2.3  NOTE. The Principal Debt shall be evidenced by the Note in form and
     substance satisfactory to the Lender executed by the Company, which Note
     shall be (a) dated the date hereof, (b) in the amount of $300,000, and (c)
     payable to the order of the Lender.

2.4  REPRESENTATIONS AND WARRANTIES. To induce the Lender to enter into this
     Agreement and to make each Advance pursuant to the terms hereunder, the
     Company hereby represents and warrants to the Lender that the following is
     true and correct as of the date of this Agreement and as of the date of any
     Notice of Borrowing: (a) the proceeds of each Advance (other than a deemed
     Advance pursuant to Section 2.2(d) above) shall be used by the Company to
     pay expenses incurred by or on behalf of New Wheel Technology, or for the
     development of the Cu@OCx technology being developed by New Wheel
     Technology, and (b) the Company shall present to the Lender invoices,
     documents, and other evidence of the intended use for or the application of
     the Advances and shall present such documentary support, if reasonably
     possible, contemporaneously with any Notice of Borrowing presented to the
     Lender.

2.5  INTEREST AND PRINCIPAL PAYMENTS.

         (a) INTEREST RATE, PAYMENT OF INTEREST AND CALCULATION. The Company
     promises to pay interest on the Principal Debt outstanding from time to
     time at the rate of six percent (6%) per annum (the "INTEREST RATE") or, if
     less, the maximum rate permitted by applicable law. Past due amounts
     (including interest, to the extent permitted by law will also accrue

                                       3
<PAGE>

     interest at the Interest Rate or, if less, the maximum rate permitted by
     applicable law, and will be payable on demand. Interest on the Principal
     Debt will be calculated on the basis of a 360-day year of twelve 30-day
     months. The Company will pay interest in arrears, on the Termination Date
     or shall be declared to be or shall automatically become due and payable,
     on the principal sum hereof outstanding, from the most recent date to which
     interest has been paid on the Principal Debt, or if no interest has been
     paid on the Principal Debt from the date of this Agreement until payment in
     full of the Principal Debt has been made.
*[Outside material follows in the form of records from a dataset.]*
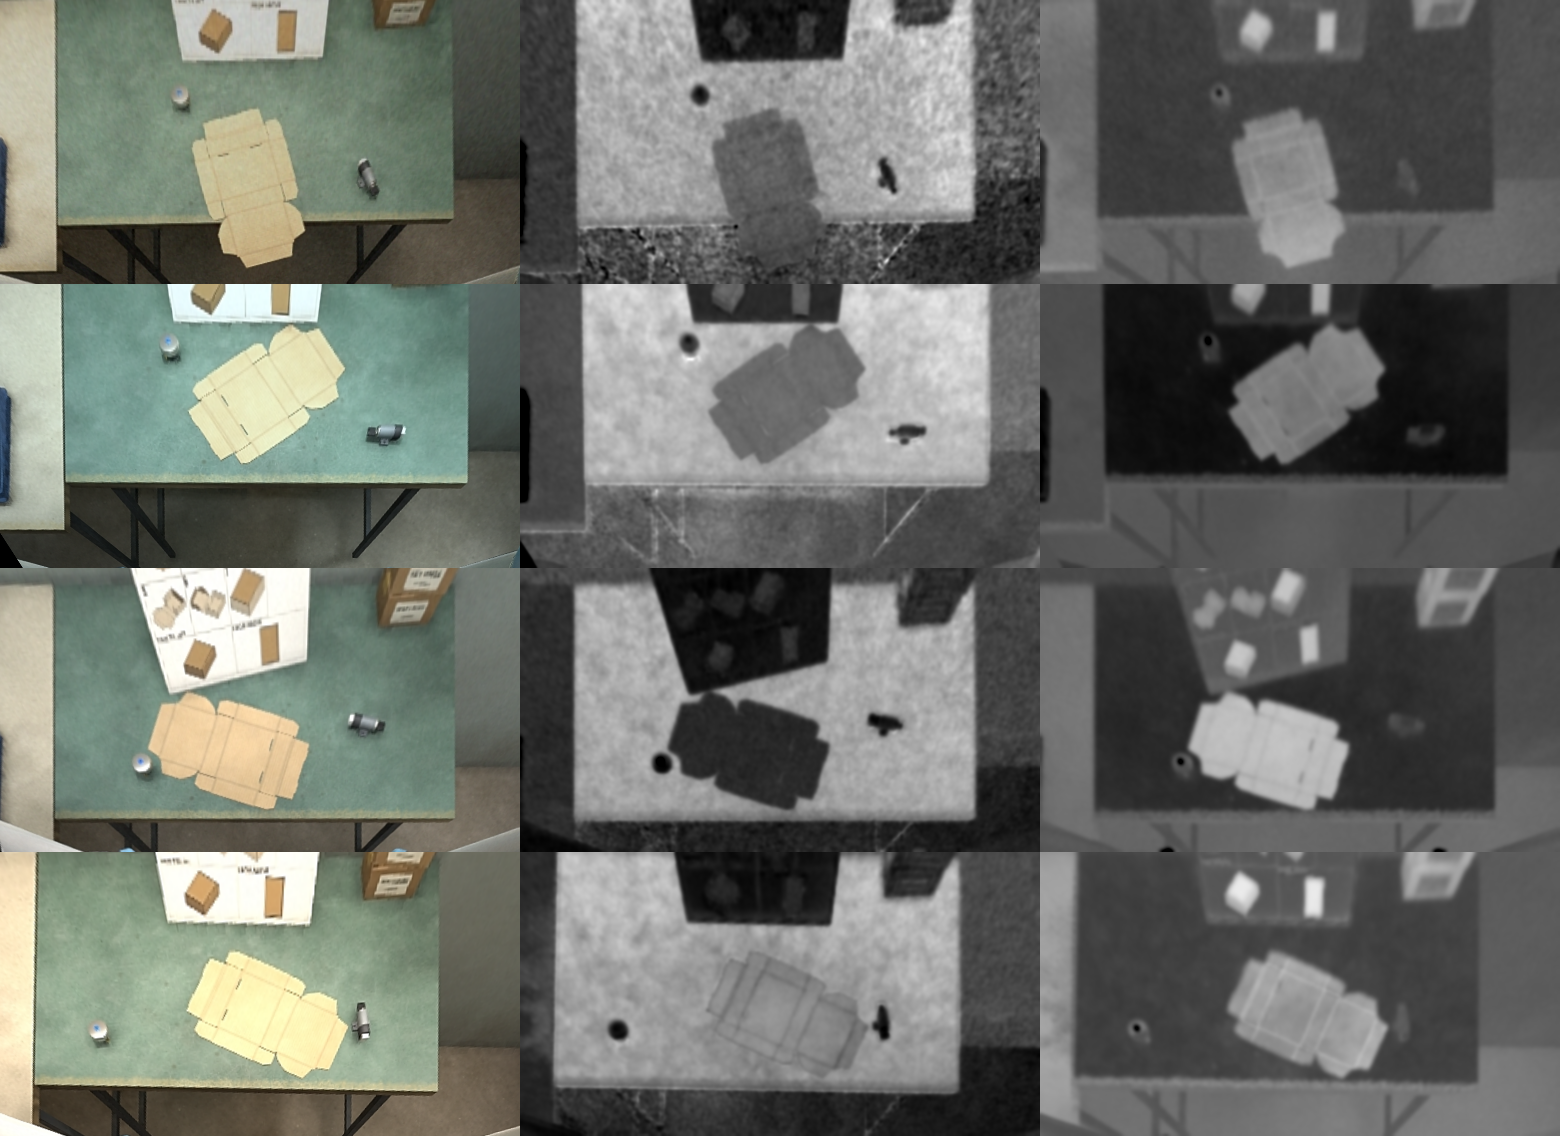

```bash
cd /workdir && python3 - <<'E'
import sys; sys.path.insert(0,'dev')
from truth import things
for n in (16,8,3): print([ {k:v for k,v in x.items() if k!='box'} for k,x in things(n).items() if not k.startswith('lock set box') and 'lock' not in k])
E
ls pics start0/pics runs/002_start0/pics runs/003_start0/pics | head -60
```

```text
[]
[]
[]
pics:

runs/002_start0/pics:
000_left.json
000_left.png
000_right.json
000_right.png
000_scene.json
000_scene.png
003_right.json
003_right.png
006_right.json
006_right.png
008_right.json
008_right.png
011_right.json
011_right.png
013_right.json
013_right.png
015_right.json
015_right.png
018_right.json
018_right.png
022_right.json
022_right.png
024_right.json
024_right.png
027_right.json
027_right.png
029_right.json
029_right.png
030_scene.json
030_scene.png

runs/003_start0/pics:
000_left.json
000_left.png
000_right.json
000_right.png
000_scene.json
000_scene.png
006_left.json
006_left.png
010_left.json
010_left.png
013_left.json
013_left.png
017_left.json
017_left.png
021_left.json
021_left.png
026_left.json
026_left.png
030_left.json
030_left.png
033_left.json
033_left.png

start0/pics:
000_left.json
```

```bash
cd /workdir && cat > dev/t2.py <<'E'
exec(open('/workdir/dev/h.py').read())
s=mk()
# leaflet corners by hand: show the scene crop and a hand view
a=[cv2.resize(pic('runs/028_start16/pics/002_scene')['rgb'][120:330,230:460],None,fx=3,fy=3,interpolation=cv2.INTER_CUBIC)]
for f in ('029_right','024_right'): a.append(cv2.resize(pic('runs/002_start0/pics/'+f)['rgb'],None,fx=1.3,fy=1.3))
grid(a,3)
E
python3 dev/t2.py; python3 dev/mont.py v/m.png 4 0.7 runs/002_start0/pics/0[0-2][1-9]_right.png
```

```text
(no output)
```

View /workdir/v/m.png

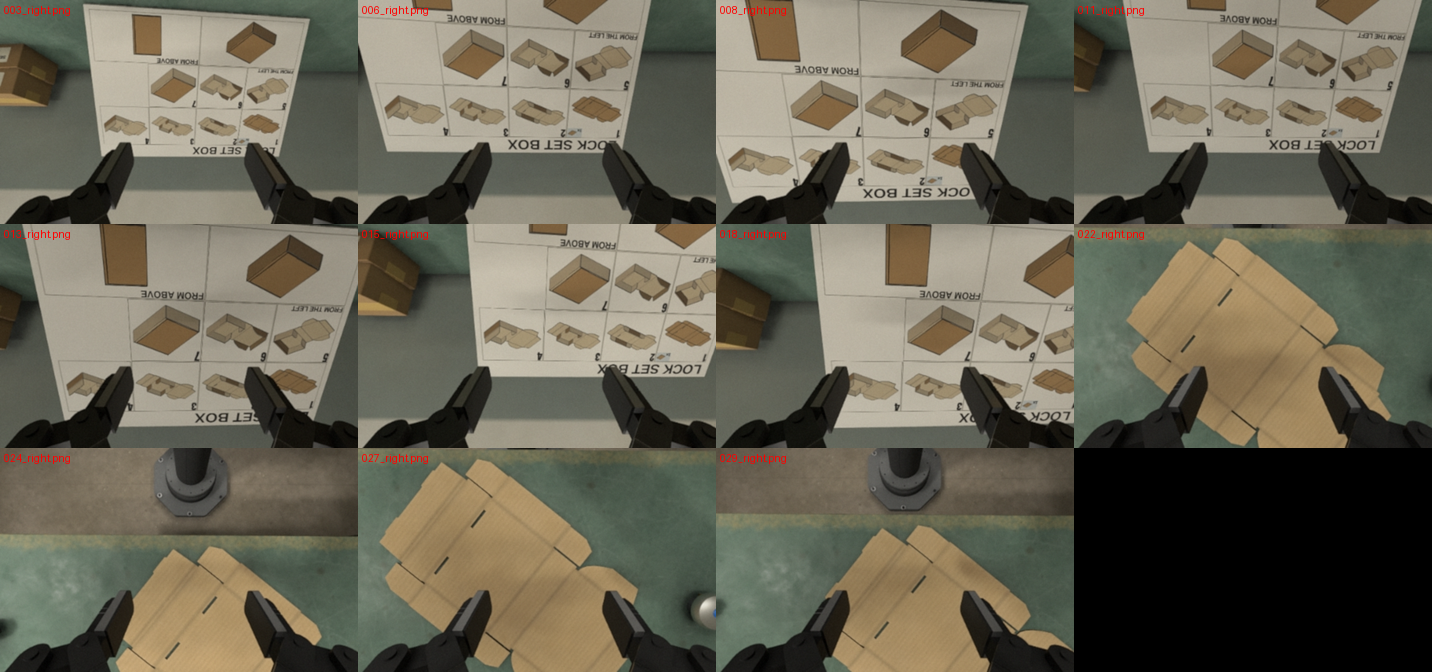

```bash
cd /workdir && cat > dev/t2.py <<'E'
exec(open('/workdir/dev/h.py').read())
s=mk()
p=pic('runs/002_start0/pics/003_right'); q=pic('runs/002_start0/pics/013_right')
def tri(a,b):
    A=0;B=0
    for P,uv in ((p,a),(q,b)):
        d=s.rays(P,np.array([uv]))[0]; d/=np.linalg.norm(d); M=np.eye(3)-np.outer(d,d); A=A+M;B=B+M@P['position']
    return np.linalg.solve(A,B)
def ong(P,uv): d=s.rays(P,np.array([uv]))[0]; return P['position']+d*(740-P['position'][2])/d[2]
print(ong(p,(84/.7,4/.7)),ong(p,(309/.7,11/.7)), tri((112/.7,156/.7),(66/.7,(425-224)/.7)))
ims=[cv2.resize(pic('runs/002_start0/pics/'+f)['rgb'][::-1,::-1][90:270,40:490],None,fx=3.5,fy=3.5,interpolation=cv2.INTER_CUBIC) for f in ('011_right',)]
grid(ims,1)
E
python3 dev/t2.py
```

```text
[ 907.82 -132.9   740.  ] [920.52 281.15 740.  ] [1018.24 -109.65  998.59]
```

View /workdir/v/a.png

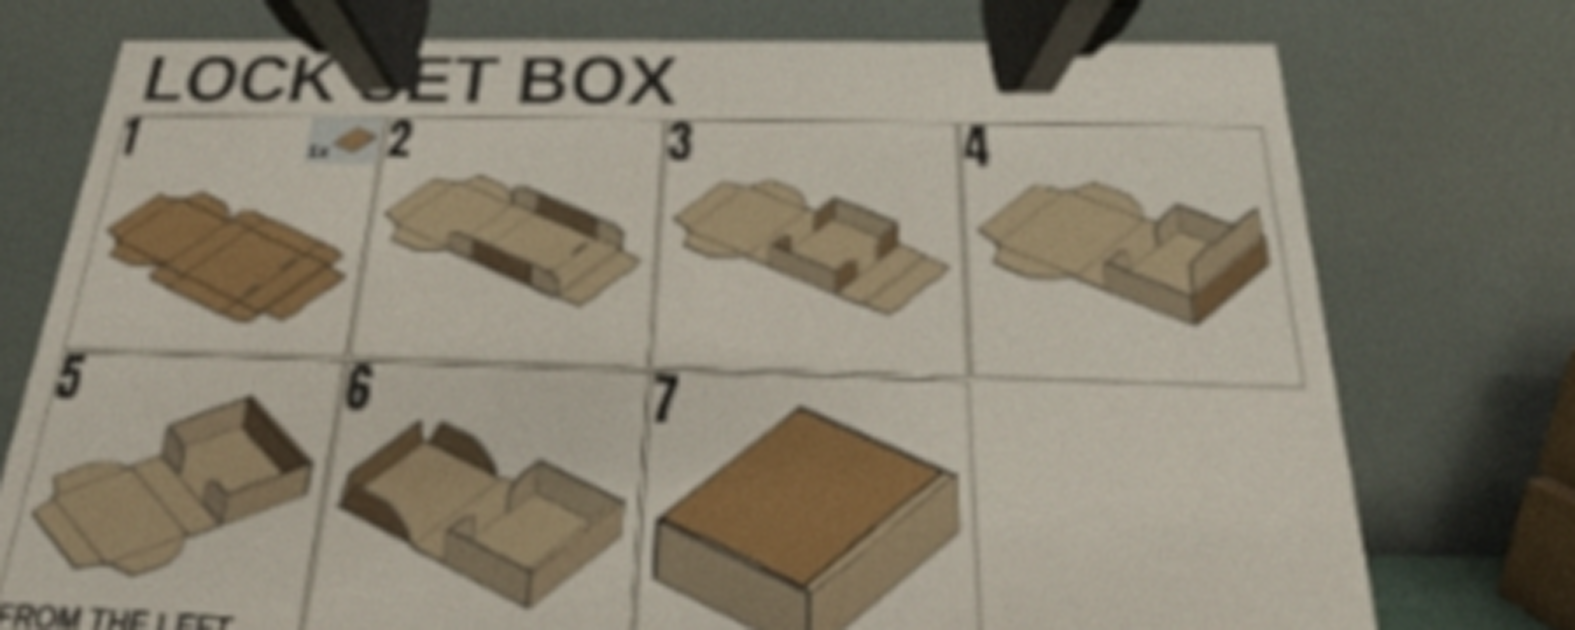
         (b) PRINCIPAL PAYMENTS. The unpaid Principal Debt together with all
     accrued interest thereon shall be due and payable on the Termination Date.

         (c) OPTIONAL PREPAYMENTS. The Company shall have the right, from
     time-to-time, to prepay the unpaid Principal Debt or accrued interest, in
     whole or in part, without premium or penalty.

2.6  MANNER AND APPLICATION OF PAYMENTS. All payments and prepayments by the
     Company on account of principal, interest, and fees hereunder shall be made
     in immediately available funds. All such payments shall be made to the
     Lender at its principal office specified in the Note, not later than 12:00
     noon, San Diego, California time, on the date due and funds received after
     that hour shall be deemed to have been received by the Lender on the next
     following business day. If any payment is scheduled to become due and
     payable on a day which is not a business day, then such payment shall
     instead become due and payable on the immediately following business day
     and interest on the principal portion of such payment shall be payable at
     the then applicable rate during such extension. All payments made on the
     Note shall be applied first to accrued interest and then to principal (in
     the inverse order of maturity in the case of prepayments).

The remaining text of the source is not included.